Kevin Sites (GJ89) has abided by the old journalism adage: Go where no one else is — and taken it to the extreme. As a roving war correspondent for Yahoo! News, Sites is on a mission to visit and report on every spot of armed conflict in the world over the course of one year. Among his recent stops: Kashmir, Nepal and Haiti.
Meanwhile, he is also the vanguard of what might be the future of newsgathering: the solo reporter outfitted with a backpack of multimedia tools. (While he reports alone, his support team includes two producers and a researcher.) His almost daily dispatches include text articles, photo essays and video stories, all published on a Yahoo! web page called “Kevin Sites in the Hot Zone.” (Scripps Howard News Service also distributed the dispatches.)
The concept has an air of Jules Verne mixed with Ernie Pyle. Instead of circumnavigating the world in 80 days and reporting on the front lines from a soldier’s perspective, Sites is taking a year, leapfrogging from danger zone to danger zone, telling stories about the lives of common people stuck in uncommonly bad conflicts.
“I’m trying to tell stories you’re not getting anywhere else,” says Sites, who readily acknowledges that he cannot possibly provide nuanced geopolitical expertise in each country he visits. “What I can do as a good journalist is find people who can illustrate the larger story, and through them tell the story of conflict, through their eyes.”
By the end of September, Sites will complete his journey — covering 21 countries in a year’s time. He has recorded some incredible finds. One profile in particular evoked a cascade of response from followers of his work for Yahoo! Her name is Gulsoma. The 43-year-old broadcast veteran and the 12-year-old child bride met in Afghanistan.
Gulsoma had been given away for marriage at the age of 4 to a man who was 30 years old, according to Sites. Her new family of 15 required her to do the household chores, forced her to sleep outside on a carpet, and then whipped her with electric wires when they felt like punishing her. Sites wrote a moving first-person account of meeting this young girl, who fled her abusive family and was eventually given refuge at an orphanage. He took photographs to document her scars and burns, and he also took portraits of her grinning face wrapped in an orange scarf.
Nearly 14,000 readers voted to recommend the story, and more than 8,400 comments poured into the Hot Zone page. Many people were moved to give donations to nonprofit organizations in Afghanistan via links provided by the web site.

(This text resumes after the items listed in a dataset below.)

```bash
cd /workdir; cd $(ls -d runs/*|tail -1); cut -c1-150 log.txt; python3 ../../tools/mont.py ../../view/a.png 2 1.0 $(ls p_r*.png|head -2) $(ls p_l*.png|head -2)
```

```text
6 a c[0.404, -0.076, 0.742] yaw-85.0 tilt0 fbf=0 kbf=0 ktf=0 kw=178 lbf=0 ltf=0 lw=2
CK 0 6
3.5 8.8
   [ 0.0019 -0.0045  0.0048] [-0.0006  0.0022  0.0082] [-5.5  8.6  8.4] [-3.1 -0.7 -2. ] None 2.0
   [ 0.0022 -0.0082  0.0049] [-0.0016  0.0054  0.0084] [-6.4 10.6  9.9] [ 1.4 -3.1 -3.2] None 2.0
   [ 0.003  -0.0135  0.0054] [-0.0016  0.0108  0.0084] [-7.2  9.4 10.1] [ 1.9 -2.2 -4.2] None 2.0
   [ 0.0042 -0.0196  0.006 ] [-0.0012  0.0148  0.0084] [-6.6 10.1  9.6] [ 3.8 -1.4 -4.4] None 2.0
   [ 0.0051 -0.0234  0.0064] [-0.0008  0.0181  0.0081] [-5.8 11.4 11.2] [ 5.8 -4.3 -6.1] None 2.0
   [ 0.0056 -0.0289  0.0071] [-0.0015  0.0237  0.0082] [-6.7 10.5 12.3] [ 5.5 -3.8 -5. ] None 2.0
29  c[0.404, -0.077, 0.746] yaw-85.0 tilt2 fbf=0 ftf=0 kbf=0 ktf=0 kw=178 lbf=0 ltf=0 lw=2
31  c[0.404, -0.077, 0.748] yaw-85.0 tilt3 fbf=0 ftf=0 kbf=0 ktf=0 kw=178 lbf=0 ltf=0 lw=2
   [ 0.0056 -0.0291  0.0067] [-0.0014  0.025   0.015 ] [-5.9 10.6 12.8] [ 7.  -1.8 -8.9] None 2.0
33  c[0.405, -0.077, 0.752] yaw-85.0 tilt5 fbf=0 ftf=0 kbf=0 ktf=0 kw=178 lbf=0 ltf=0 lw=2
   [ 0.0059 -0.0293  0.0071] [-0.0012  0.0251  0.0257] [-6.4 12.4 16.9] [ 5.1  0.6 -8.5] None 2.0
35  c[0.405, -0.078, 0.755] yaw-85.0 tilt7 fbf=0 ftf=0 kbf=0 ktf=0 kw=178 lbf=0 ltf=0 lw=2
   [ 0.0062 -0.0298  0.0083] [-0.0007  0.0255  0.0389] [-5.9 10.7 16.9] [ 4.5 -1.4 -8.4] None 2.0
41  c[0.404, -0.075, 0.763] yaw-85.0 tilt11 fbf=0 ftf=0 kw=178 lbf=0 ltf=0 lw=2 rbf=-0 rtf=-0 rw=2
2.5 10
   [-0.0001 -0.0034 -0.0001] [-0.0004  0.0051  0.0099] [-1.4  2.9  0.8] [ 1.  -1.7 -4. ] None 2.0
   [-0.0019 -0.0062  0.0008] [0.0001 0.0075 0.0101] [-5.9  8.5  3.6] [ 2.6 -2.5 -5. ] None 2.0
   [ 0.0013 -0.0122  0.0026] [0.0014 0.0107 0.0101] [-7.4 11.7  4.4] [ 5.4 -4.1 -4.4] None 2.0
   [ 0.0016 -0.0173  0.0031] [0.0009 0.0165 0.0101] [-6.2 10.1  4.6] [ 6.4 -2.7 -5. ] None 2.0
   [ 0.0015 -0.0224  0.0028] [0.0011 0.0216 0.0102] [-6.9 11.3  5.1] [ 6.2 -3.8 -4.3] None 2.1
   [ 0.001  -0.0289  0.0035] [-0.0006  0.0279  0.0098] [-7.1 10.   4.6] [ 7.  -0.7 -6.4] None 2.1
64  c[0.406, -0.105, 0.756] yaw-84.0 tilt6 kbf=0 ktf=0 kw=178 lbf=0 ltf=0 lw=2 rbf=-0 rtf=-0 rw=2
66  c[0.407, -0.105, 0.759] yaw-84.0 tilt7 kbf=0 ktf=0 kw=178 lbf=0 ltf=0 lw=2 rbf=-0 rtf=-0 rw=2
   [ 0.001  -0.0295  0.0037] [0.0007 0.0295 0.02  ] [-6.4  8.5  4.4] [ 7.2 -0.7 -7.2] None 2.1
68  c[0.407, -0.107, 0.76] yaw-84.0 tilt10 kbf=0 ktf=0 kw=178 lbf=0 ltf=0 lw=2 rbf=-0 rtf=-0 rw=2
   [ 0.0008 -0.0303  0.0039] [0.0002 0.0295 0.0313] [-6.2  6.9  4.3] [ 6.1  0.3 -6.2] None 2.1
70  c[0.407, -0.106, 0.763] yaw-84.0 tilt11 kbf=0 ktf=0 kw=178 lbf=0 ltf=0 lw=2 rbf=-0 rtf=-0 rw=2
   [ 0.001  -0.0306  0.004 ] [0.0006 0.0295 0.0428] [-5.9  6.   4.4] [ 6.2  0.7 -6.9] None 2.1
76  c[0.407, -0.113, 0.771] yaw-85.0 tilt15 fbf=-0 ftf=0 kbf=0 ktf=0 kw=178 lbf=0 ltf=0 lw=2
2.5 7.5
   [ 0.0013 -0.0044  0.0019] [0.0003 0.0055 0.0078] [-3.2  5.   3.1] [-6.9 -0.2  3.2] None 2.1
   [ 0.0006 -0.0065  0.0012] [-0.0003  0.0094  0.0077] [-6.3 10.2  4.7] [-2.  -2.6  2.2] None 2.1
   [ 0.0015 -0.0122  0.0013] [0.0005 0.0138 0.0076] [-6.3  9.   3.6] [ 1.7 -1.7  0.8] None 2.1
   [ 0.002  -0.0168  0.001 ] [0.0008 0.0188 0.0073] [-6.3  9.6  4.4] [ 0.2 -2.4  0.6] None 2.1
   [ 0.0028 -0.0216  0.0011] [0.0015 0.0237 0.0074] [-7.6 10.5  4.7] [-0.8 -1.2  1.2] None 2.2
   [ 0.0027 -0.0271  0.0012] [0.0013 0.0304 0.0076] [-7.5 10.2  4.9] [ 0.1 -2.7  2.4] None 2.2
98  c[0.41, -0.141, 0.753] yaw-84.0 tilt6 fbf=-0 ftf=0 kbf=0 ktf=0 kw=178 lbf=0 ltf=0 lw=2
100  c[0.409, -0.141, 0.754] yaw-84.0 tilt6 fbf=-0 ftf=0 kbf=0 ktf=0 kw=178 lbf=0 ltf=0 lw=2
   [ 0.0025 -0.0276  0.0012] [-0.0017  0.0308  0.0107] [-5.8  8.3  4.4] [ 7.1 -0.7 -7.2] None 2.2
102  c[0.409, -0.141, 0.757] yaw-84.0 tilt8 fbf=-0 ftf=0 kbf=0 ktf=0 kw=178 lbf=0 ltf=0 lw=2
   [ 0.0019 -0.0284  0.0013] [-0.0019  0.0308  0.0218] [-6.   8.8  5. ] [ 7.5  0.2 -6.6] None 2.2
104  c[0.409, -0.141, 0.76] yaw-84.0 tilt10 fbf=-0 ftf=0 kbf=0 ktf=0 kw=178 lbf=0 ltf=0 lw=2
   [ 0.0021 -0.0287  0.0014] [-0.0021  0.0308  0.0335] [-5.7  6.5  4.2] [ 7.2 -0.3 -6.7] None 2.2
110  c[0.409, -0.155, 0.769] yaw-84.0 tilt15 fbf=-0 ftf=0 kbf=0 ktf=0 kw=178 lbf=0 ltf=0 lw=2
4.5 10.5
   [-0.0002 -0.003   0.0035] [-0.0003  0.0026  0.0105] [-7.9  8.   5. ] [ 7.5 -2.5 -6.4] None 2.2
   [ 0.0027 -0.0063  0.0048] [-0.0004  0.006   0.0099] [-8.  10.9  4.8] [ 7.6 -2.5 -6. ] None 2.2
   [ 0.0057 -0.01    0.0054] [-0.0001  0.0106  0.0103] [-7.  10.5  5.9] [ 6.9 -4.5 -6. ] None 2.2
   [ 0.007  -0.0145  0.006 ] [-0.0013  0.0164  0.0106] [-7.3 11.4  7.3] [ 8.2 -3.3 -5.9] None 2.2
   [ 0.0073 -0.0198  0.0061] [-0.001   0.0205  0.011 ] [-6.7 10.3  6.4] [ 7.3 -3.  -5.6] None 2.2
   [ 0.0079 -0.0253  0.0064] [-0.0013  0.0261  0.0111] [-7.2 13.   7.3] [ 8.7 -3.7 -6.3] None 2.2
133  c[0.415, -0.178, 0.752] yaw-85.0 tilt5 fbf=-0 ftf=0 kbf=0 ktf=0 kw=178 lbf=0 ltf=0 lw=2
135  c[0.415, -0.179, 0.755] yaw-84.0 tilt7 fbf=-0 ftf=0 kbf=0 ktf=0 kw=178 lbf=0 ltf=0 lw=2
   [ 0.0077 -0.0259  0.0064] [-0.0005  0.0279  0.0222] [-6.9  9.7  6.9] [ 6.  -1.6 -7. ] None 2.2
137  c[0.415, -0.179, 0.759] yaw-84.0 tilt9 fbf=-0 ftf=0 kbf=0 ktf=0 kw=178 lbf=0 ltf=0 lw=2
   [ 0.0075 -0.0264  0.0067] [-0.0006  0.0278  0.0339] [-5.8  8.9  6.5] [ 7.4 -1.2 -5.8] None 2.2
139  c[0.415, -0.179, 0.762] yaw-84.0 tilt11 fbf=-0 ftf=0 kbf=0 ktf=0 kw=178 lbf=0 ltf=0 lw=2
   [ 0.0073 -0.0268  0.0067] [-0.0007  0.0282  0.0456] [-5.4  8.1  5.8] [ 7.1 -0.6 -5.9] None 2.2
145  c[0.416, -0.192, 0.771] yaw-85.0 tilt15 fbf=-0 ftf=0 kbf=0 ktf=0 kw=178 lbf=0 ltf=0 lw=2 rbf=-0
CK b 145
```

As gripping as the individual tales are, Sites offers a humble assessment of the limitations of his work. When he visited Lebanon in December 2005, for instance, “The learning curve was so steep, I don’t know if I grasped it,” he says. “There were questions I really should have asked, but I didn’t have the knowledge.”
Sites, a seasoned war correspondent, had covered the conflicts in Kosovo, Afghanistan and Iraq for NBC and CNN before signing on with Yahoo! In 2004 his video of a U.S. Marine shooting an apparently wounded and unarmed Iraqi insurgent in a Fallujah mosque set off a furor in the Middle East. As he reported from Iraq before the invasion and during the war, Sites experimented with blogging from the field. He found that he could provide more context for his stories than what could air in television broadcasts, and he was able to provide a fuller explanation for his videotape in the Fallujah mosque. Enticed by the chance to work with an innovative Internet company with deep pockets, Sites says, he joined Yahoo! in summer 2005.
Sites is now part of the leading edge in multimedia, where one journalist combines the foundational skills in reporting with the technical skills to produce stories using video, photographs, text, audio and interactive chat — what Sites calls the “five-fingered multimedia platform.”
“I have spent a lot of time trying to figure out how to do multimedia,” Sites says. And through a process of trial and error, he now asks himself for every story: “Am I going to shoot video or take stills or write down notes? And I have come to the decision that the text story has to be the backbone.” Sites will photograph portraits to give readers a human face to the story and shoot video to show action, movement and music. “I try to use the strengths of the different media.”
Apparently, Sites has taken off the training wheels. In May, Wired magazine called his stories a “pioneering web newscast with a balance of Cronkite gravitas and Gen X hip.” — J.K.